Some Girls

Michael Hoffman

BY Travis Mackenzie HooverPublished Feb 22, 2008

Some Girls is all too aware of its risqué subject matter. It’s the story of a young man (Patrick Dempsey) who visits his sort-of girlfriend (Jennifer Connelly) when she splits from school and, subsequently, from his life. Naturally she’s the result of a family of eccentrics, including a frequently nude academic father, an uptight and proper religious mother, and two sisters who both try to seduce the hero. All very well and good for any red-blooded male of the species, and there’s even a subplot with a dying, demented grandmother to give it a smidge of gravitas. But it’s not enough.
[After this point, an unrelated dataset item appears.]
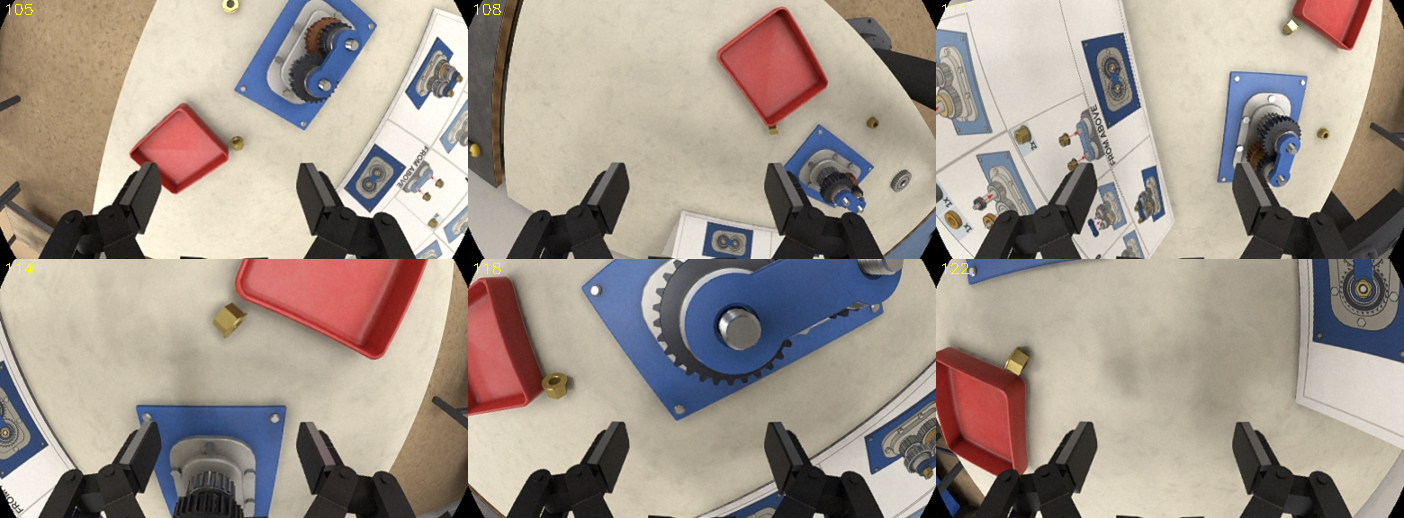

The future McDreamy is clearly bewildered by the crazy women in this house of weirdos (and by extension, women in general), but the attraction/repulsion dynamic of his encounter with female otherness never really rates a comment; it’s intent is instead to engage in random comic embarrassment and genteel titillation. I wouldn’t have too much of a problem normally but the undercurrent of angst is so palpable beneath the surface of this film that I expect more from this. Director Michael Hoffmann and writer Rupert Walters were more interested in the show of seriousness rather than its actual execution, and one doesn’t take much away from their efforts beyond the suggestion (and occasional delivery) of sex and a classy milieu that hides their basic shallowness. Eventually, the movie has to wrap up the loose ends it’s been juggling for most of its running time and to no-one’s surprise, the capper is unconvincing, if not nonsensical, underscoring the fact that this sort-of watchable movie never had its motives straight from frame one.